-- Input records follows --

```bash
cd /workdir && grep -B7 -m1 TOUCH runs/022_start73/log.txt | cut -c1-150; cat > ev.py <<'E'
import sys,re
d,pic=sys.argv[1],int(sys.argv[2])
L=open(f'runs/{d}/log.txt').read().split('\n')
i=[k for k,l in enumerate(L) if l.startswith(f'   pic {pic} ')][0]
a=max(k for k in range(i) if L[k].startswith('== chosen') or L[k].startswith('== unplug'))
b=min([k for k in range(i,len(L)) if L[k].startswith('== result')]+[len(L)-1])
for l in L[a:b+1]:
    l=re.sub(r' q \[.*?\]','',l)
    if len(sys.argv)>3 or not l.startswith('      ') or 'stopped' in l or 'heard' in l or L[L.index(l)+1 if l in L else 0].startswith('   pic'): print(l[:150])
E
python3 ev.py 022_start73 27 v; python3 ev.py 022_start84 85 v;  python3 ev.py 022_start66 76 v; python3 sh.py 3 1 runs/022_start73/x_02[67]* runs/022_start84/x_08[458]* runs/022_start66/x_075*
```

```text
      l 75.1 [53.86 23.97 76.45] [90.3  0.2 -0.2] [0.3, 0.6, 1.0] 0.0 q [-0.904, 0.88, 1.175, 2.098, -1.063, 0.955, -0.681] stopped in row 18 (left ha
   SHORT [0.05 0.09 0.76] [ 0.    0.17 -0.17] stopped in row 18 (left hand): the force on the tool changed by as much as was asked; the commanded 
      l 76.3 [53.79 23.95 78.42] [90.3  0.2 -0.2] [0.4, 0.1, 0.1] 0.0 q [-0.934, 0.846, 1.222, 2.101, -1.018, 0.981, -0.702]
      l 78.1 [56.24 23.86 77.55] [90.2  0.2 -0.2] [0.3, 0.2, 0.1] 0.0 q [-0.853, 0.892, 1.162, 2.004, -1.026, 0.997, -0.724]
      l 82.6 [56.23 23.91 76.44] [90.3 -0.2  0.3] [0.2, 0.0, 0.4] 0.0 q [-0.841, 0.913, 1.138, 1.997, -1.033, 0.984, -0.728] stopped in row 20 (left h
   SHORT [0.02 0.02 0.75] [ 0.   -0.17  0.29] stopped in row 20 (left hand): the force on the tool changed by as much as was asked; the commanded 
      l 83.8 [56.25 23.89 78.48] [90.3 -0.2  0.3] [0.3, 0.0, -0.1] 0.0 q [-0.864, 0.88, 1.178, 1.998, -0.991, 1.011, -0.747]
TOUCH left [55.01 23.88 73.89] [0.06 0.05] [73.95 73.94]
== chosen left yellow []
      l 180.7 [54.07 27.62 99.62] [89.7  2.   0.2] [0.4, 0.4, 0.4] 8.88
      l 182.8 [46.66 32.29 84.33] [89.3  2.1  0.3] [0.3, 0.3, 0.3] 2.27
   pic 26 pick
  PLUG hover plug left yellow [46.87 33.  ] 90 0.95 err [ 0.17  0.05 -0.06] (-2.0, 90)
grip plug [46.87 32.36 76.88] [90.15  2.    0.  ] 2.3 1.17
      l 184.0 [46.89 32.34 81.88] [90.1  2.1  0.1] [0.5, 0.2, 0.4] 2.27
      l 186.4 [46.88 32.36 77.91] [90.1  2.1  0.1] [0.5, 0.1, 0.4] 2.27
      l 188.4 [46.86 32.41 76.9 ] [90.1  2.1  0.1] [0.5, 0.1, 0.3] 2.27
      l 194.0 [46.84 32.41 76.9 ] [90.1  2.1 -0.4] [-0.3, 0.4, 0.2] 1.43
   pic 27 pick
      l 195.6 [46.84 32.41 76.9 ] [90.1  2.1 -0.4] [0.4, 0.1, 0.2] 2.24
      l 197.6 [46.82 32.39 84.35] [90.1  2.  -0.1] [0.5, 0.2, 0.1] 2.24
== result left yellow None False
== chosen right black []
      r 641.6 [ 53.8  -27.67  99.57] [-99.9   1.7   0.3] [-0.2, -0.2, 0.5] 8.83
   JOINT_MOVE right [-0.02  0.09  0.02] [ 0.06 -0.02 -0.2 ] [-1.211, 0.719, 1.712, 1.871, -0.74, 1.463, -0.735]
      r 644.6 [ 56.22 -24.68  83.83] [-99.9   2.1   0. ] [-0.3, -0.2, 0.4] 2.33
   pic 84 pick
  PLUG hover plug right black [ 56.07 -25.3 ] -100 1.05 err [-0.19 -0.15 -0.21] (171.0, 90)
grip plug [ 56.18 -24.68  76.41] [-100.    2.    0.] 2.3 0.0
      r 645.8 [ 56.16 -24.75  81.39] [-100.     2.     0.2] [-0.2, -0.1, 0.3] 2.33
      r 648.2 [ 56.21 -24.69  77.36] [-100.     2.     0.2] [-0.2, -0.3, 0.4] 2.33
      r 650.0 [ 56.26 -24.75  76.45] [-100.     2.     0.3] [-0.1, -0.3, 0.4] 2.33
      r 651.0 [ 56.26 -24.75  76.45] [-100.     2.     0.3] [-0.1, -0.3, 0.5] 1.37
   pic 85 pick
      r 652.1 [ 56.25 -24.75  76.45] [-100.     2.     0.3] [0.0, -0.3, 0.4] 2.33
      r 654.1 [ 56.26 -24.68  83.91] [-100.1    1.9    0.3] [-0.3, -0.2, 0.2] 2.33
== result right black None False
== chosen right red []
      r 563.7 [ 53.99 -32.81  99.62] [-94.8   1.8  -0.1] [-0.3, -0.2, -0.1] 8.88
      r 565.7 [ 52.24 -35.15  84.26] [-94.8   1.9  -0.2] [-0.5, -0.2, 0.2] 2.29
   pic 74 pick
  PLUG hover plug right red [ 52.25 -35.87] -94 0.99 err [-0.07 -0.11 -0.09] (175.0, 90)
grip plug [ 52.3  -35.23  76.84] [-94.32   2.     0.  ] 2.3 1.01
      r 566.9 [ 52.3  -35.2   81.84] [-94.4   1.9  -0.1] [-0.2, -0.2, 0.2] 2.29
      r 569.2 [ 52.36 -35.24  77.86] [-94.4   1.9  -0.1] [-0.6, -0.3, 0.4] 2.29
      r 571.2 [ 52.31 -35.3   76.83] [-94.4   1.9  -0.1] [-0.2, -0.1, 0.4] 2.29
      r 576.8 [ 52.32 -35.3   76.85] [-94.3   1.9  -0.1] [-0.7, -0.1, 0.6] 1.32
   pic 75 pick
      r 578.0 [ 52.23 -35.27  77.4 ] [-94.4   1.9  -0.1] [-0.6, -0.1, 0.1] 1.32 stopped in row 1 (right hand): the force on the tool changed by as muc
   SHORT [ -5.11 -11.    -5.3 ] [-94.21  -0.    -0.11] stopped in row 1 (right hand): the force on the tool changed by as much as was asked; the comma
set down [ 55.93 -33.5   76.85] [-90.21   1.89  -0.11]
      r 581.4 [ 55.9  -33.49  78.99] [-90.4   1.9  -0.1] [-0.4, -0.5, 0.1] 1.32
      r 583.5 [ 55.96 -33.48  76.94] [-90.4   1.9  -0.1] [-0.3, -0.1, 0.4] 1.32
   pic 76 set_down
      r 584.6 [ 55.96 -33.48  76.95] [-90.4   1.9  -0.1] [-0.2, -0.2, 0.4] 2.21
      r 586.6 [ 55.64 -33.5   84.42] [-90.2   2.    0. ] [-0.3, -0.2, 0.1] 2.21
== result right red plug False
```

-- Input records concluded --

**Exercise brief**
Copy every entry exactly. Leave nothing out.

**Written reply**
```bash
cd /workdir && grep -B7 -m1 TOUCH runs/022_start73/log.txt | cut -c1-150; cat > ev.py <<'E'
import sys,re
d,pic=sys.argv[1],int(sys.argv[2])
L=open(f'runs/{d}/log.txt').read().split('\n')
i=[k for k,l in enumerate(L) if l.startswith(f'   pic {pic} ')][0]
a=max(k for k in range(i) if L[k].startswith('== chosen') or L[k].startswith('== unplug'))
b=min([k for k in range(i,len(L)) if L[k].startswith('== result')]+[len(L)-1])
for l in L[a:b+1]:
    l=re.sub(r' q \[.*?\]','',l)
    if len(sys.argv)>3 or not l.startswith('      ') or 'stopped' in l or 'heard' in l or L[L.index(l)+1 if l in L else 0].startswith('   pic'): print(l[:150])
E
python3 ev.py 022_start73 27 v; python3 ev.py 022_start84 85 v;  python3 ev.py 022_start66 76 v; python3 sh.py 3 1 runs/022_start73/x_02[67]* runs/022_start84/x_08[458]* runs/022_start66/x_075*
```

```text
      l 75.1 [53.86 23.97 76.45] [90.3  0.2 -0.2] [0.3, 0.6, 1.0] 0.0 q [-0.904, 0.88, 1.175, 2.098, -1.063, 0.955, -0.681] stopped in row 18 (left ha
   SHORT [0.05 0.09 0.76] [ 0.    0.17 -0.17] stopped in row 18 (left hand): the force on the tool changed by as much as was asked; the commanded 
      l 76.3 [53.79 23.95 78.42] [90.3  0.2 -0.2] [0.4, 0.1, 0.1] 0.0 q [-0.934, 0.846, 1.222, 2.101, -1.018, 0.981, -0.702]
      l 78.1 [56.24 23.86 77.55] [90.2  0.2 -0.2] [0.3, 0.2, 0.1] 0.0 q [-0.853, 0.892, 1.162, 2.004, -1.026, 0.997, -0.724]
      l 82.6 [56.23 23.91 76.44] [90.3 -0.2  0.3] [0.2, 0.0, 0.4] 0.0 q [-0.841, 0.913, 1.138, 1.997, -1.033, 0.984, -0.728] stopped in row 20 (left h
   SHORT [0.02 0.02 0.75] [ 0.   -0.17  0.29] stopped in row 20 (left hand): the force on the tool changed by as much as was asked; the commanded 
      l 83.8 [56.25 23.89 78.48] [90.3 -0.2  0.3] [0.3, 0.0, -0.1] 0.0 q [-0.864, 0.88, 1.178, 1.998, -0.991, 1.011, -0.747]
TOUCH left [55.01 23.88 73.89] [0.06 0.05] [73.95 73.94]
== chosen left yellow []
      l 180.7 [54.07 27.62 99.62] [89.7  2.   0.2] [0.4, 0.4, 0.4] 8.88
      l 182.8 [46.66 32.29 84.33] [89.3  2.1  0.3] [0.3, 0.3, 0.3] 2.27
   pic 26 pick
  PLUG hover plug left yellow [46.87 33.  ] 90 0.95 err [ 0.17  0.05 -0.06] (-2.0, 90)
grip plug [46.87 32.36 76.88] [90.15  2.    0.  ] 2.3 1.17
      l 184.0 [46.89 32.34 81.88] [90.1  2.1  0.1] [0.5, 0.2, 0.4] 2.27
      l 186.4 [46.88 32.36 77.91] [90.1  2.1  0.1] [0.5, 0.1, 0.4] 2.27
      l 188.4 [46.86 32.41 76.9 ] [90.1  2.1  0.1] [0.5, 0.1, 0.3] 2.27
      l 194.0 [46.84 32.41 76.9 ] [90.1  2.1 -0.4] [-0.3, 0.4, 0.2] 1.43
   pic 27 pick
      l 195.6 [46.84 32.41 76.9 ] [90.1  2.1 -0.4] [0.4, 0.1, 0.2] 2.24
      l 197.6 [46.82 32.39 84.35] [90.1  2.  -0.1] [0.5, 0.2, 0.1] 2.24
== result left yellow None False
== chosen right black []
      r 641.6 [ 53.8  -27.67  99.57] [-99.9   1.7   0.3] [-0.2, -0.2, 0.5] 8.83
   JOINT_MOVE right [-0.02  0.09  0.02] [ 0.06 -0.02 -0.2 ] [-1.211, 0.719, 1.712, 1.871, -0.74, 1.463, -0.735]
      r 644.6 [ 56.22 -24.68  83.83] [-99.9   2.1   0. ] [-0.3, -0.2, 0.4] 2.33
   pic 84 pick
  PLUG hover plug right black [ 56.07 -25.3 ] -100 1.05 err [-0.19 -0.15 -0.21] (171.0, 90)
grip plug [ 56.18 -24.68  76.41] [-100.    2.    0.] 2.3 0.0
      r 645.8 [ 56.16 -24.75  81.39] [-100.     2.     0.2] [-0.2, -0.1, 0.3] 2.33
      r 648.2 [ 56.21 -24.69  77.36] [-100.     2.     0.2] [-0.2, -0.3, 0.4] 2.33
      r 650.0 [ 56.26 -24.75  76.45] [-100.     2.     0.3] [-0.1, -0.3, 0.4] 2.33
      r 651.0 [ 56.26 -24.75  76.45] [-100.     2.     0.3] [-0.1, -0.3, 0.5] 1.37
   pic 85 pick
      r 652.1 [ 56.25 -24.75  76.45] [-100.     2.     0.3] [0.0, -0.3, 0.4] 2.33
      r 654.1 [ 56.26 -24.68  83.91] [-100.1    1.9    0.3] [-0.3, -0.2, 0.2] 2.33
== result right black None False
== chosen right red []
      r 563.7 [ 53.99 -32.81  99.62] [-94.8   1.8  -0.1] [-0.3, -0.2, -0.1] 8.88
      r 565.7 [ 52.24 -35.15  84.26] [-94.8   1.9  -0.2] [-0.5, -0.2, 0.2] 2.29
   pic 74 pick
  PLUG hover plug right red [ 52.25 -35.87] -94 0.99 err [-0.07 -0.11 -0.09] (175.0, 90)
grip plug [ 52.3  -35.23  76.84] [-94.32   2.     0.  ] 2.3 1.01
      r 566.9 [ 52.3  -35.2   81.84] [-94.4   1.9  -0.1] [-0.2, -0.2, 0.2] 2.29
      r 569.2 [ 52.36 -35.24  77.86] [-94.4   1.9  -0.1] [-0.6, -0.3, 0.4] 2.29
      r 571.2 [ 52.31 -35.3   76.83] [-94.4   1.9  -0.1] [-0.2, -0.1, 0.4] 2.29
      r 576.8 [ 52.32 -35.3   76.85] [-94.3   1.9  -0.1] [-0.7, -0.1, 0.6] 1.32
   pic 75 pick
      r 578.0 [ 52.23 -35.27  77.4 ] [-94.4   1.9  -0.1] [-0.6, -0.1, 0.1] 1.32 stopped in row 1 (right hand): the force on the tool changed by as muc
   SHORT [ -5.11 -11.    -5.3 ] [-94.21  -0.    -0.11] stopped in row 1 (right hand): the force on the tool changed by as much as was asked; the comma
set down [ 55.93 -33.5   76.85] [-90.21   1.89  -0.11]
      r 581.4 [ 55.9  -33.49  78.99] [-90.4   1.9  -0.1] [-0.4, -0.5, 0.1] 1.32
      r 583.5 [ 55.96 -33.48  76.94] [-90.4   1.9  -0.1] [-0.3, -0.1, 0.4] 1.32
   pic 76 set_down
      r 584.6 [ 55.96 -33.48  76.95] [-90.4   1.9  -0.1] [-0.2, -0.2, 0.4] 2.21
      r 586.6 [ 55.64 -33.5   84.42] [-90.2   2.    0. ] [-0.3, -0.2, 0.1] 2.21
== result right red plug False
```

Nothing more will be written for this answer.